Kirkpatrick went on to argue that the clearest statement of evangelism in Cuba had been by Sergio Arce, rector of the Evangelical Seminary in Matanzas, who was quoted as saying: “The first task of evangelism is to confront Christians who are not atheists of the head, but are atheists of the heart. Marx was an atheist of the head, but not of the heart.”

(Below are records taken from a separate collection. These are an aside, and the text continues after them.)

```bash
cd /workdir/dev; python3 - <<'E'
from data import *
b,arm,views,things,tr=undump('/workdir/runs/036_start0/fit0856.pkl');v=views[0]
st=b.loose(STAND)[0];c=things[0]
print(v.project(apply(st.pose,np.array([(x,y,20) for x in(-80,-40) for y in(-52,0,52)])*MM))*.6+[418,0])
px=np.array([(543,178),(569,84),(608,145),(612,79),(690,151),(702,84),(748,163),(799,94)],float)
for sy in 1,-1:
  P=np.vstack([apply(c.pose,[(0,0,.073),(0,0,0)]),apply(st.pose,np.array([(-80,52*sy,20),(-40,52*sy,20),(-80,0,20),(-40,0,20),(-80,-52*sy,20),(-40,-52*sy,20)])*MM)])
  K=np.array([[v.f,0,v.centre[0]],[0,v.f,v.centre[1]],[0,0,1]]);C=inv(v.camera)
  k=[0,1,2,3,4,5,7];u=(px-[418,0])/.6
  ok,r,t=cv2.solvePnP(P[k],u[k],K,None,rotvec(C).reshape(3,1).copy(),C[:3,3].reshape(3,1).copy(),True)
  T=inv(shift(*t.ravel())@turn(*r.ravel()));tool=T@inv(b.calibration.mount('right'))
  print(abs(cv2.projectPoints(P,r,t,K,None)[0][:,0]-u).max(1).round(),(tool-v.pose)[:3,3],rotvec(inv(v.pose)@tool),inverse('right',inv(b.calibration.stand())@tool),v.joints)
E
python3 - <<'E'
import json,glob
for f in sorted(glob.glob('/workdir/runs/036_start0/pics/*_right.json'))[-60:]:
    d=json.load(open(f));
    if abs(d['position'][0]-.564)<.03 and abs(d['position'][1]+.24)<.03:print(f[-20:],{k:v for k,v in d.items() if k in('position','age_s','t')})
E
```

The September 9, 1977, issue of The United Methodist Reporter quoted Arce again as he elaborated on evangelism: “It is more important today to be a Marxist than a Christian.” Arce argued that Christianity and Marxism are interchangeable and he had no interest in converting Marxists to Christianity.
Jessup Report
While the Marxist critique of Wesleyan revival went over well in some quarters, there were many United Methodists that believed their tithes and offerings were supporting wrongheaded political radicalism, rather than biblical revival.
It was at this era that David Jessup, a United Methodist layman working for the AFL-CIO, was astonished when his children brought home appeals for wheat shipments to the Marxist government of Vietnam. His dogged research unearthed a 27-page paper identifying grants and involvements by United Methodist agencies to far-left organizations, fronts, and political groups with communist links and revolutionary intentions.
Jessup’s explosive report was published in the September/October 1980 issue of Good News. Instead of investigating the misappropriation of church funds to Marxist causes, church leaders questioned Jessup’s motives and spoke darkly of a “McCarthyite witch hunt.” The denominational condescending response included: “As change swirls around us, some persons cling to an understanding of history and the role of our nation that seems to be fading. Such persons are deeply troubled by the shifting of power they see in the world and are fearful….”
The irony, of course, is that the Jessup family had been active in the Peace Corps in Peru, as well as involved in the civil rights and farm worker movements in California. Jessup’s research had further discovered a denomination with an off-kilter political barometer: church pronouncements in support of Ayatollah Khomeini and the “students” holding hostages in Iran; further discussion on the Cuba Resource Center, the Nicaraguan Literacy Program, and the North American Congress on Latin America (and their monthly newsletter devoted to Che Guevarra), groups that had been monitored closely by the State Department of a Democratic administration.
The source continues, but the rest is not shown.